LXXV International Conference «NUCLEUS – 2025. Nuclear physics, elementary particle physics and nuclear technologies»

Data-driven refinement of microscopic $\gamma$-ray strength functions for Nd isotopes

2 Jul 2025, 11:50

20m

70(2013) (Санкт-Петербургский Государственный Университет )

Oral Section 1. Experimental and theoretical studies of nuclei. 1. Experimental and theoretical studies of nuclei

Speaker

Mehdi Nasri Nasrabadi (Faculty of Physics, University of Isfahan, 81746-73441, Isfahan, Iran; Joint Institute for Nuclear Research, 141980, Dubna, Russia)

Description

The $\gamma$-ray strength function ($\gamma$SF) is one of the most important nuclear properties, describing the probability of gamma-ray emission or absorption as a function of energy and plays an important role in understanding nuclear reactions [1, 2]. That's why extensive efforts have been made over the past decades to develop numerous phenomenological and microscopic models for $\gamma$SF [3, 4]. While microscopic models offer a more fundamental description, they often struggle to precisely reproduce experimental $\gamma$SF data [5-9]. To address this problem, a correction method for $\gamma$SF using some adjustable parameters to improve the model predictions against experimental data has been implemented in the TALYS nuclear reaction code [4]. This work determines the optimal values of these parameters for microscopic GSF models for neodymium (Nd) isotopes by analyzing existing experimental $\gamma$SF data for investigating the photonuclear reactions.

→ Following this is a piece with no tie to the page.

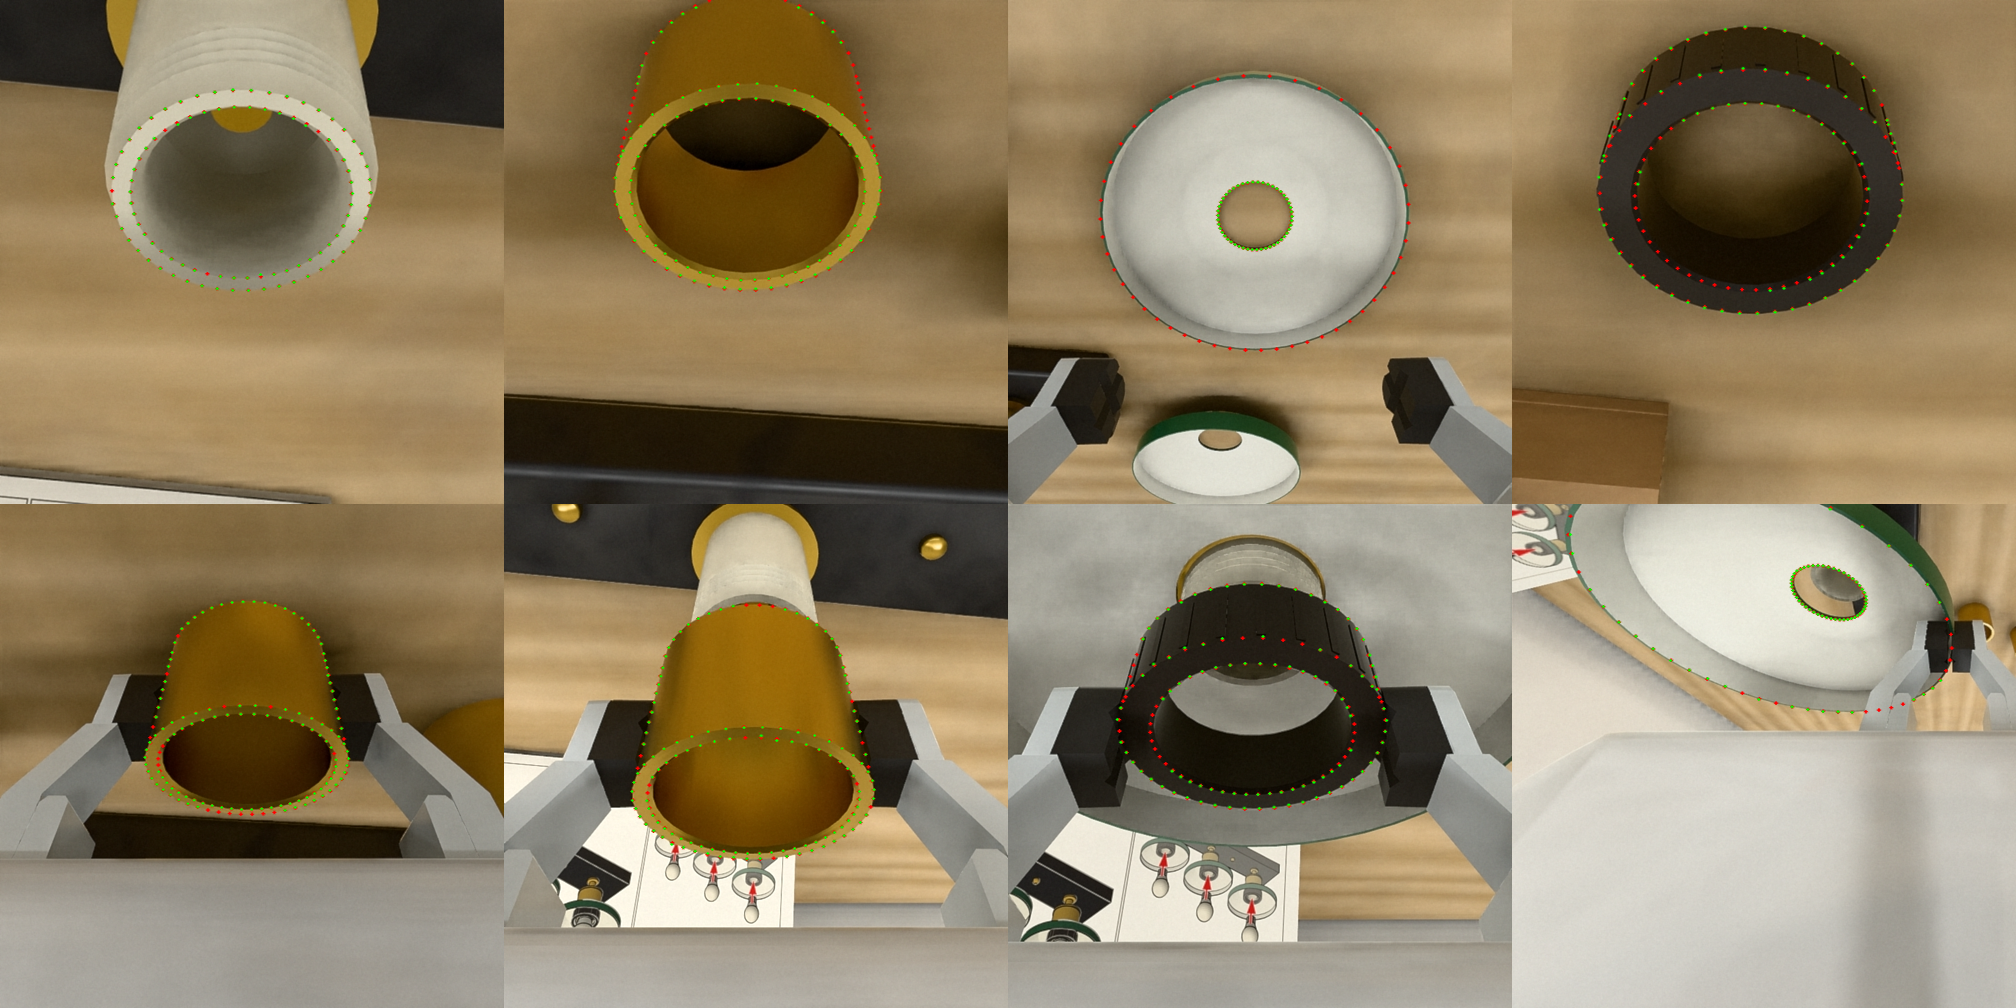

The results demonstrate that by applying these adjustable parameters, the predictive accuracy of microscopic models for radiative neutron capture and photonuclear reaction cross-sections can be significantly improved. This improvement has important implications for various fields in nuclear physics and technology.

Keywords: Gamma-ray Strength Function, Microscopic Models, Data-Driven Refinement

References

1. M. Sepiani and M.N. Nasrabadi, "Validity analysis of $\gamma$-ray strength function models for radiative capture reactions of heavy nuclei," International Journal of Modern Physics E, p. 2441004, 2024.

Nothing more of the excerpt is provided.